Ady: 世間では……特にイギリスでは、確かにそう言われているけれど、正直いってそれは違うと思う。 まずリバイバルという考え方があまり好きではないね。リバイバルって言うと一つのタイプの音楽がシーンを支配して、流行りが廃れたらそれが終って、そしてまた復活する、みたいなイメージなんだ。でも今はいろいろなジャンルの音楽が時代を問わず聴けるから、何か一つのジャンルがチャートを占領したり、流行らなくなったからといって完全になくなってしまうということはないんだ。

Dominic: ラジオを聴けば、いつだってロックはかかっていたし、リバイバルということではないんじゃないかな。上手く言えないけど、時代とともに音楽への考え方も環境も変わっていくけれど、一つのジャンルがなくなったり、盛り上がったりということではなくて、常にそのジャンルの音楽はあり続けるというか。自分でもなんて言えば良いかわからないんだけれど(笑)。例えば、フジロックだってずっと”ロック”なんでしょ。

Ady: まあ確かに良いギター・ロックバンドが現れてきているというのは事実ではあるんだけれどね。

ーなるほど、あなたたちはやっぱりレコード派? それともオンラインで音楽を聴いていますか。

Dominic: え、僕は音楽を買わないよ。だって超高いじゃん。イングランドではもう誰も音楽なんて買わないよ。みんなストリーミングで音楽を聴くんだ。買うとしてもレコードで、もうCDなんて買わないよ。
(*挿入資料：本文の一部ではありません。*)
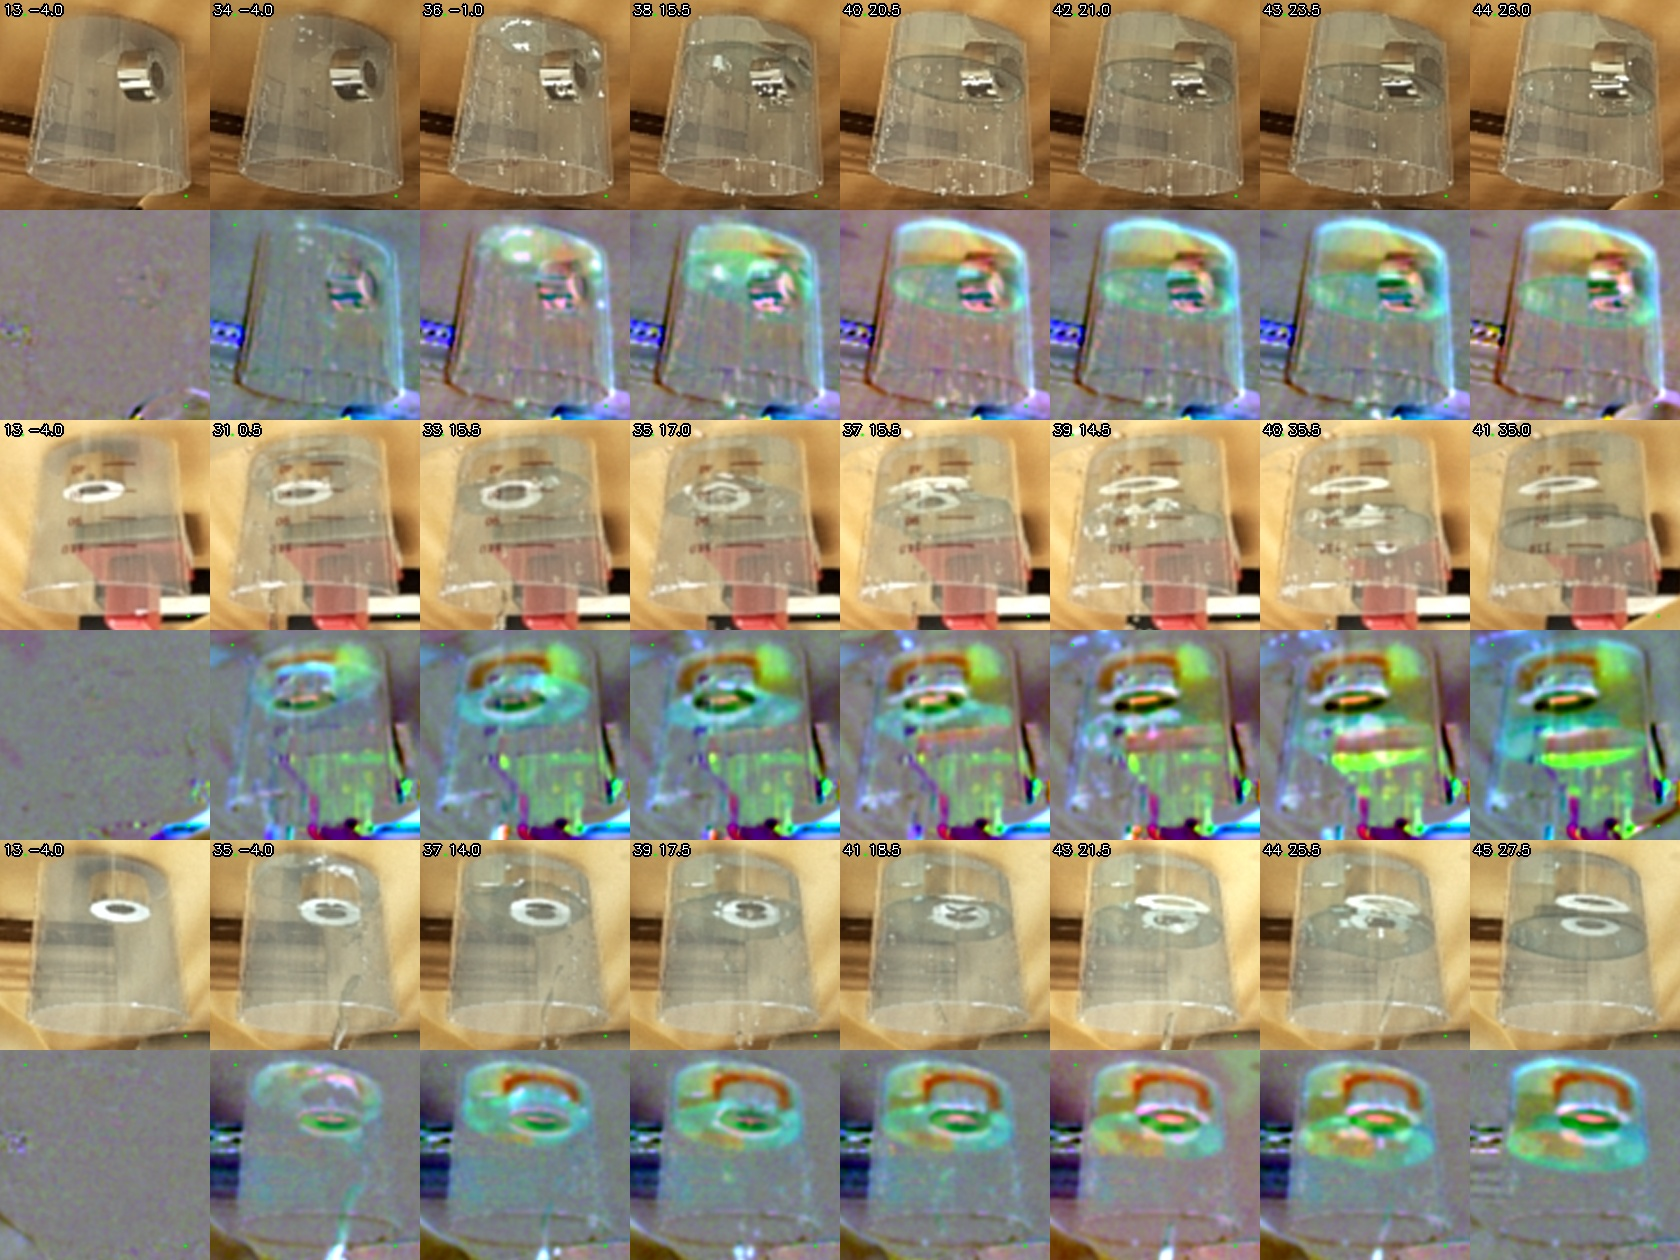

Ady: 音楽を楽しむ形もどんどん変わっていっているよね。

Dominic: レコードがポケットに入るんだったら良いけどさ! でも本当に買わないんだ。だって今音楽はタダで聴けるんだよ? 時代は変わったんだ。レコードを買わなきゃとかCDを買わなきゃとかそんなのこだわらなくて良いじゃないか。

Ady: (冗談っぽく)音楽は終ったんだ(笑)!!

ーでも、あなたちミュージシャンでしょ。

Dominic: うん、わかっている。矛盾しているよね。でも僕たち含めイギリス人はみんな本当に音楽を買わないんだ。

ー日本とは事情が少し違うみたいですね。一部の音楽ファンは別としてレコードよりもCDが主流なんじゃないかな。

Dominic: 日本にタワーレコードがあってびっくりしたよ! イギリスではタワレコもHMVもないし、日本ではまだCDが売れているの? 面白いね。